366 Phil. 698

FIRST DIVISION

[ G.R. No. 130576, May 18, 1999 ]

CONRADO G. AVILA v. SANDIGANBAYAN +

CONRADO G. AVILA, SR., PETITIONER, VS. SANDIGANBAYAN,  FIRST DIVISION, AND THE HONORABLE OMBUDSMAN, RESPONDENTS.

D E C I S I O N

PARDO, J.:

The case before the Court is a special civil action for certiorari with preliminary injunction or temporary restraining order seeking to set aside the resolution of the Sandiganbayan, First Division,[1] which denied petitioner's motion for an order directing reinvestigation of the charge against him.

The motion for reinvestigation was based on the ground that the accusation in the information was for violation of Section 3 (e), R.A. 3019, but the charge in the complaint subject of preliminary investigation in the office of the Ombudsman was for direct assault and that there was no evidence to support the finding of probable cause to hold the accused for trial.

We grant the petition.

The facts may be related as follows:

Petitioner Conrado G. Avila, Sr. was, at the time alleged in the information, the municipal mayor of the municipality of San Isidro, Northern Samar.

On July 23, 1997, Graft Investigation Officer I Raul V. Cristoria filed with the Sandiganbayan, Manila, assigned to the First Division, an Information charging petitioner Conrado G. Avila, Sr. with violation of R.A. 3019, Section 3 (e), as amended, committed as follows:
"That on or about the 15th day of February, 1996, at about 12:00 o'clock noon, in Barangay San Juan, Municipality of San Isidro, Northern Samar, Philippines, and within the jurisdiction of this Honorable Court, the above-named accused, a public officer, being the Municipal Mayor of San Isidro, Northern Samar, in such capacity and committing the offense in relation to Office, with deliberate intent, with manifest partiality and with evident bad faith, with intimidation, did then and there wilfully, unlawfully and feloniously, intervene, prevent, prohibit or stop, the Forest Rangers of the Department of Environment and Natural Resources (DENR) Regional Office No.
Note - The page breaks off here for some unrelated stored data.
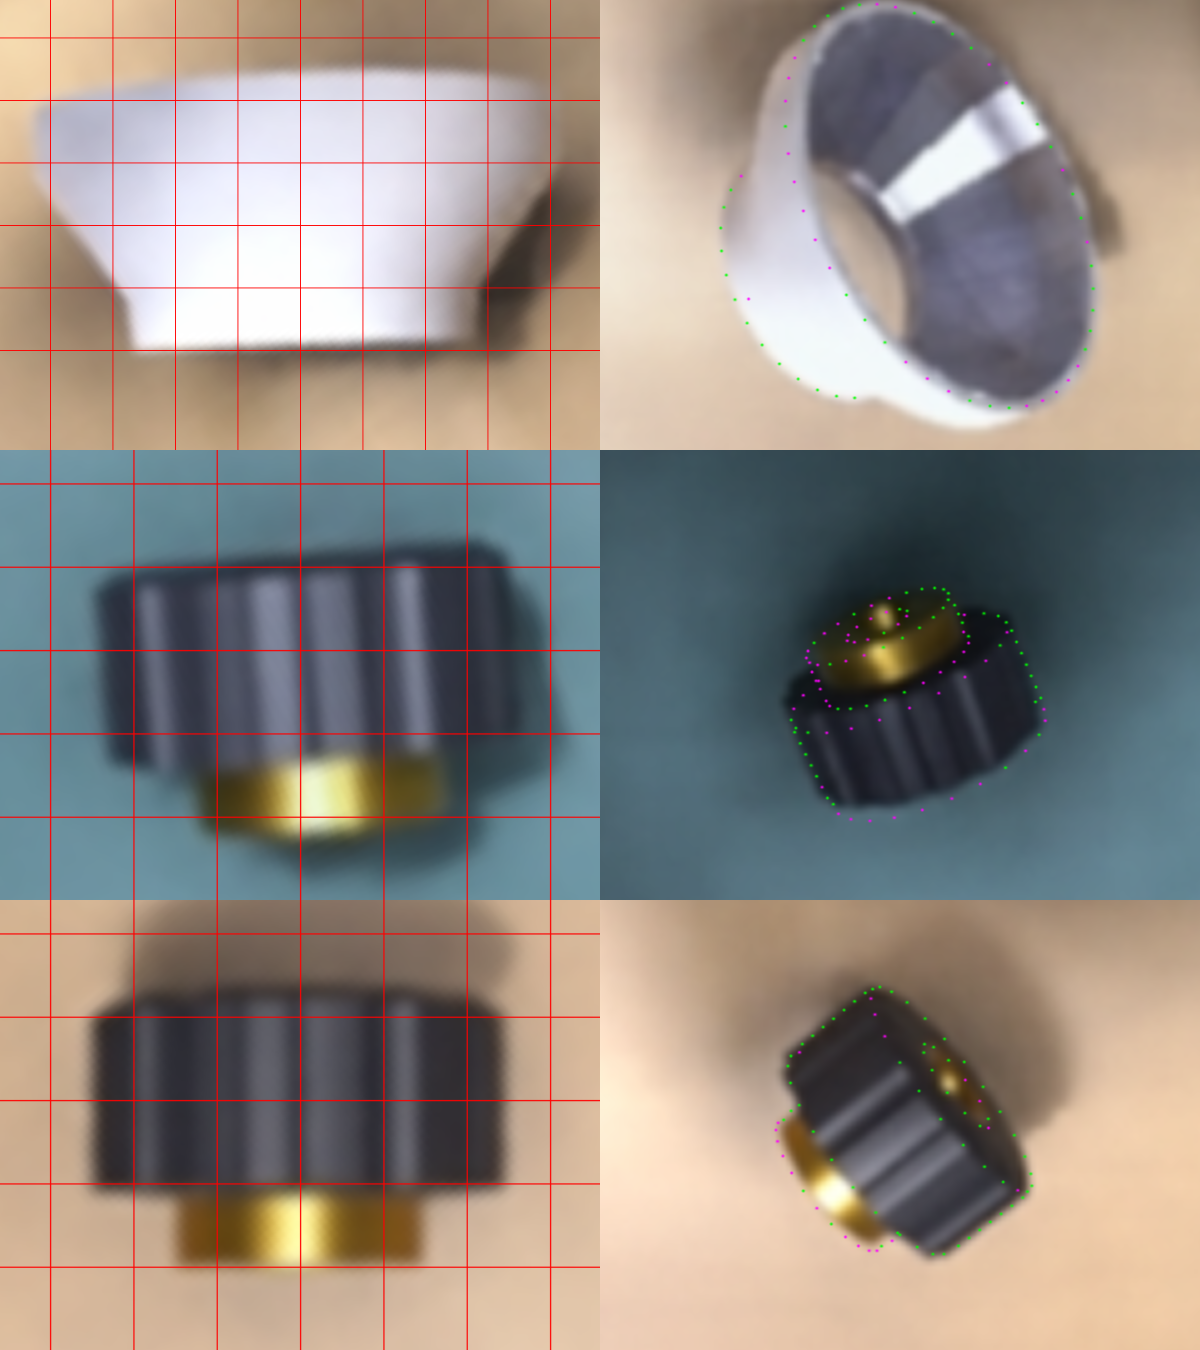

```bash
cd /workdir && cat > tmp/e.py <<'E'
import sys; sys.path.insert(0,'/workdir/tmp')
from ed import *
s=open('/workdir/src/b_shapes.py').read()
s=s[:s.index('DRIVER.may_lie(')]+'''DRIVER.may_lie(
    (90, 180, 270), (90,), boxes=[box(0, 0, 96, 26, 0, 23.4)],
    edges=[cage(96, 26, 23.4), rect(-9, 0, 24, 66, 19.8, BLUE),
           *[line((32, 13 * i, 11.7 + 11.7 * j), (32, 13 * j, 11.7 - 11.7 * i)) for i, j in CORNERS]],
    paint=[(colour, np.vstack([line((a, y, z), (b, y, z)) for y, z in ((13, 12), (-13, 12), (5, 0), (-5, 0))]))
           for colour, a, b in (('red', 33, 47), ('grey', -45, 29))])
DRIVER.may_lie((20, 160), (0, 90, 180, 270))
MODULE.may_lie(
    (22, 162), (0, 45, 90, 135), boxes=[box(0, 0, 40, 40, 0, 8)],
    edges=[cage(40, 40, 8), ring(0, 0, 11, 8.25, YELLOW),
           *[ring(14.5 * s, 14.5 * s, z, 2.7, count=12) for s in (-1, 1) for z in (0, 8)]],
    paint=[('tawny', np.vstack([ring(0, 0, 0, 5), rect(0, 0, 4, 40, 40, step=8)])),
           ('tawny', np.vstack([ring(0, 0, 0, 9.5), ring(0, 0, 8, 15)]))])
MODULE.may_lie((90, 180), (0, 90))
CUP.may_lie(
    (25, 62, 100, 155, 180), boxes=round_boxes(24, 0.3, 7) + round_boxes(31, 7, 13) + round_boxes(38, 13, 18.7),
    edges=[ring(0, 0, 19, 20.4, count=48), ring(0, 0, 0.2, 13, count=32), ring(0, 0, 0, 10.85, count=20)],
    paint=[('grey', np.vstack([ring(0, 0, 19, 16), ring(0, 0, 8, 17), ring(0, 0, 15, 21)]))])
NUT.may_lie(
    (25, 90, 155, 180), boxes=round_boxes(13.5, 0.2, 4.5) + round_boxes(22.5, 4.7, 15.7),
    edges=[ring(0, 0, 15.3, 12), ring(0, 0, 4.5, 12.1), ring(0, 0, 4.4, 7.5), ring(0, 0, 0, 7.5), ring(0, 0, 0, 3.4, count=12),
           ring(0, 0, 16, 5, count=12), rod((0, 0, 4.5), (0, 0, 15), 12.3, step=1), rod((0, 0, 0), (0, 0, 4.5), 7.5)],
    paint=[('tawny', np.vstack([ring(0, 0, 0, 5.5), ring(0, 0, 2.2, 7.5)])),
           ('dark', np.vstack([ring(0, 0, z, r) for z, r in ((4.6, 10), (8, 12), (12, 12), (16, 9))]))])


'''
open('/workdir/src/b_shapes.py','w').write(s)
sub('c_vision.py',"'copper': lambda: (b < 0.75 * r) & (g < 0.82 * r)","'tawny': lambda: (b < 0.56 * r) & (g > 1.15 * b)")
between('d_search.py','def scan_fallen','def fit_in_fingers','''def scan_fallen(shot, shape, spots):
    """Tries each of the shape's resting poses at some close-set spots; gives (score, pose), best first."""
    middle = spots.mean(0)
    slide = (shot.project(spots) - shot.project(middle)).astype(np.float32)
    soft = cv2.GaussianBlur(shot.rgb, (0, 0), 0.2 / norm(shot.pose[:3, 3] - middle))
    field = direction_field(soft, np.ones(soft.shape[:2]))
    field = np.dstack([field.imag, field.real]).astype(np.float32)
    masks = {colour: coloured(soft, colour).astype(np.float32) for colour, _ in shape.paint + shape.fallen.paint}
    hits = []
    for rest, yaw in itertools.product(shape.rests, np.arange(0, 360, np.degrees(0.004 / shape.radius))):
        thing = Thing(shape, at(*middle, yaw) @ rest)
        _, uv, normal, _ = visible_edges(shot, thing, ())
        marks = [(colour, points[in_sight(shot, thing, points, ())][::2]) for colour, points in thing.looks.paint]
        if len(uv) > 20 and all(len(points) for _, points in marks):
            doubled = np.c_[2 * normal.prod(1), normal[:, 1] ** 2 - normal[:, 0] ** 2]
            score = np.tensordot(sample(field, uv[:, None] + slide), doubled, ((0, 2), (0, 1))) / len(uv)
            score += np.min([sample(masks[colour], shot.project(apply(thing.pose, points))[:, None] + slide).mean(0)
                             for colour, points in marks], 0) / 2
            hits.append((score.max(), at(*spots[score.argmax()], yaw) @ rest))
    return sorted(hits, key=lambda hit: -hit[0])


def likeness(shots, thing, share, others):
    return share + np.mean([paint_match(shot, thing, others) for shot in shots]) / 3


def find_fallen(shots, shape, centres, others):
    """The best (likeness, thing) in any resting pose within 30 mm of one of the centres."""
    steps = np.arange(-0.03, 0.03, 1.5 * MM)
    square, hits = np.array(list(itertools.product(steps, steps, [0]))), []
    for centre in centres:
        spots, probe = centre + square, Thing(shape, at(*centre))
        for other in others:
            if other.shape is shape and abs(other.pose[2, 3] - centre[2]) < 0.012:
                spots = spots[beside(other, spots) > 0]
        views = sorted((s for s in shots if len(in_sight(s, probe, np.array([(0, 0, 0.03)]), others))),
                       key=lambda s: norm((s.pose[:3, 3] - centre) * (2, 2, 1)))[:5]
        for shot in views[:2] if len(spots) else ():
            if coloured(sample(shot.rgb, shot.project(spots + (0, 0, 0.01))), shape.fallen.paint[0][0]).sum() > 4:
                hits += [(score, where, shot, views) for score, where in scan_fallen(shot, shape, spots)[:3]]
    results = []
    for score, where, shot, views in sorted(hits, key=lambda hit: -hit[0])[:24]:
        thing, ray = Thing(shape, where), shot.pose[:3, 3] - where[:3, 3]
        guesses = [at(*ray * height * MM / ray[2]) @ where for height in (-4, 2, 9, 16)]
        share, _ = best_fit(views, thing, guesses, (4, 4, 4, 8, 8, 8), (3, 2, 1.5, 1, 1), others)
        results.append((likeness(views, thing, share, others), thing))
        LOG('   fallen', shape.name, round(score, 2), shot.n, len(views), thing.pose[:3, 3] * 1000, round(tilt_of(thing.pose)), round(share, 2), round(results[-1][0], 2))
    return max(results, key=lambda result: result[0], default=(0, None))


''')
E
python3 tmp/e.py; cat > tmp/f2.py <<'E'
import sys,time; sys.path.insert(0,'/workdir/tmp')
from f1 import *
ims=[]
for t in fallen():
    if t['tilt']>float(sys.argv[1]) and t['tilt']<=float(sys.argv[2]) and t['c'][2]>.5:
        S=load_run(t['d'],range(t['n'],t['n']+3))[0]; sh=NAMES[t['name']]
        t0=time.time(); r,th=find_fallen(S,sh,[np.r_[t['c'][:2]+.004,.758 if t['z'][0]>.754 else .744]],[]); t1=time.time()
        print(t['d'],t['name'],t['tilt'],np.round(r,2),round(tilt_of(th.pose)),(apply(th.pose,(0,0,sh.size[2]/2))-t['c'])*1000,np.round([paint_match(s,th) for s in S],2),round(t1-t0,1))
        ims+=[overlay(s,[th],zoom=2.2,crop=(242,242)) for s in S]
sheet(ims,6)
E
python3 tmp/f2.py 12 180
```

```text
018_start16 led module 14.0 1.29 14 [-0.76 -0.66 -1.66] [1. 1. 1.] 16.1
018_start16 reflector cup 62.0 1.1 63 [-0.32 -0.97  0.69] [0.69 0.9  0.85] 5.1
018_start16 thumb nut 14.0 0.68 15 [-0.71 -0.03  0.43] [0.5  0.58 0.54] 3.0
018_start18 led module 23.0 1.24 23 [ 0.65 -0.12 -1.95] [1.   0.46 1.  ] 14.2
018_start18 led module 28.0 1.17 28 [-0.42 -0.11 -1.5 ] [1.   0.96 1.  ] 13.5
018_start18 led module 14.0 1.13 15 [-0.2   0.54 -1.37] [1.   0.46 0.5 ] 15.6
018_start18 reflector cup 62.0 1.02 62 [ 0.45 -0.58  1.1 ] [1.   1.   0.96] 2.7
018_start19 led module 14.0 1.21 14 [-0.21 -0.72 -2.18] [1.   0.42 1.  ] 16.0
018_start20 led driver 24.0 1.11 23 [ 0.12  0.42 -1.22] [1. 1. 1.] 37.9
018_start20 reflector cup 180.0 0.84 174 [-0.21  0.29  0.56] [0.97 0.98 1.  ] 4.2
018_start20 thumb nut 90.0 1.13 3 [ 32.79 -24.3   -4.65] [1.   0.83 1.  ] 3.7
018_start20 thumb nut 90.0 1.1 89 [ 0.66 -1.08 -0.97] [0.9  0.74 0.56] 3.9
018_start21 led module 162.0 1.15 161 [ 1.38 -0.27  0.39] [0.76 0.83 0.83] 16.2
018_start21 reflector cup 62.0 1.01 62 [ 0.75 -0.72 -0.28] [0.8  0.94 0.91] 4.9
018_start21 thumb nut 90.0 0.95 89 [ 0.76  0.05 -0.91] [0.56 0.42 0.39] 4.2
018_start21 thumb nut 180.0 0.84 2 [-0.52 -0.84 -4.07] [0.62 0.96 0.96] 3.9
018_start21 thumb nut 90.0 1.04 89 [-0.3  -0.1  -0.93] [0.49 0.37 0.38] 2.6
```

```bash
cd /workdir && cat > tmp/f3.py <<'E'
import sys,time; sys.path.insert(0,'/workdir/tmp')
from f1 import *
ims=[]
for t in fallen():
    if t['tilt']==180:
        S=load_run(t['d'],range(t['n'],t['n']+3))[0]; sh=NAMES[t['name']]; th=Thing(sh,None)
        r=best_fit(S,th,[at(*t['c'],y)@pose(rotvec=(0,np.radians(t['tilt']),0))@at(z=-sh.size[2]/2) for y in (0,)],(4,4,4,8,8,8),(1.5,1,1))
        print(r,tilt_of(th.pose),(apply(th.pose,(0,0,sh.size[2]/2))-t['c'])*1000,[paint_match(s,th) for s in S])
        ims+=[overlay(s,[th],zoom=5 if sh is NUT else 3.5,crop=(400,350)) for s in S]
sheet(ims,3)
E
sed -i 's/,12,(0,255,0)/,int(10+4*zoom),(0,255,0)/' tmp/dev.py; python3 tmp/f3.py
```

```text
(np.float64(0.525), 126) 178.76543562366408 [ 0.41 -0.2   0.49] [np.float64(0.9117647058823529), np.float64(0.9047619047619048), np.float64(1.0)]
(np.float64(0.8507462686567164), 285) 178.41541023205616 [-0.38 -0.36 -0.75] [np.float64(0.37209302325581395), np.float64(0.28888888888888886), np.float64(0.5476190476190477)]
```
VIII from confiscating and seizing one hundred sixty (160) pieces of illegally cut lumber thus, accused in the performance or discharge of his official functions had given unwarranted benefits to himself, to the damage and prejudice of the government.

"CONTRARY TO LAW."[2]
On August 15, 1997, petitioner filed with the Sandiganbayan, Manila, a motion for reinvestigation on the ground that (a) the accusation in the information in this case is for violation of Section 3 (e), R. A. 3019, but this is not the nature of the case subject of preliminary investigation since the crime charged in the letter complaint is for direct assault, and (b) lack of evidence to support the finding of probable cause to hold the accused for trial.

On September 8, 1997, respondent Sandiganbayan by minute resolution denied petitioner's motion for lack of merit "it appearing that issues raised . . . are either matters of law already resolved by the Supreme Court (e.g. Enrile vs. Salazar, 186 SCRA 217) or otherwise not a matter of evidence not available to the accused at preliminary investigation."[3]

Hence, this petition.

On October 15, 1997, the Court required respondents to comment on the petition (not to file a motion to dismiss) within ten (10) days from notice. On December 1, 1997, respondents filed their comment.

On January 28, 1998, we resolved to (a) give due course to the petition; and (b) require both parties to submit their respective memoranda within thirty (30) days from notice.

In due time, the parties filed their memoranda.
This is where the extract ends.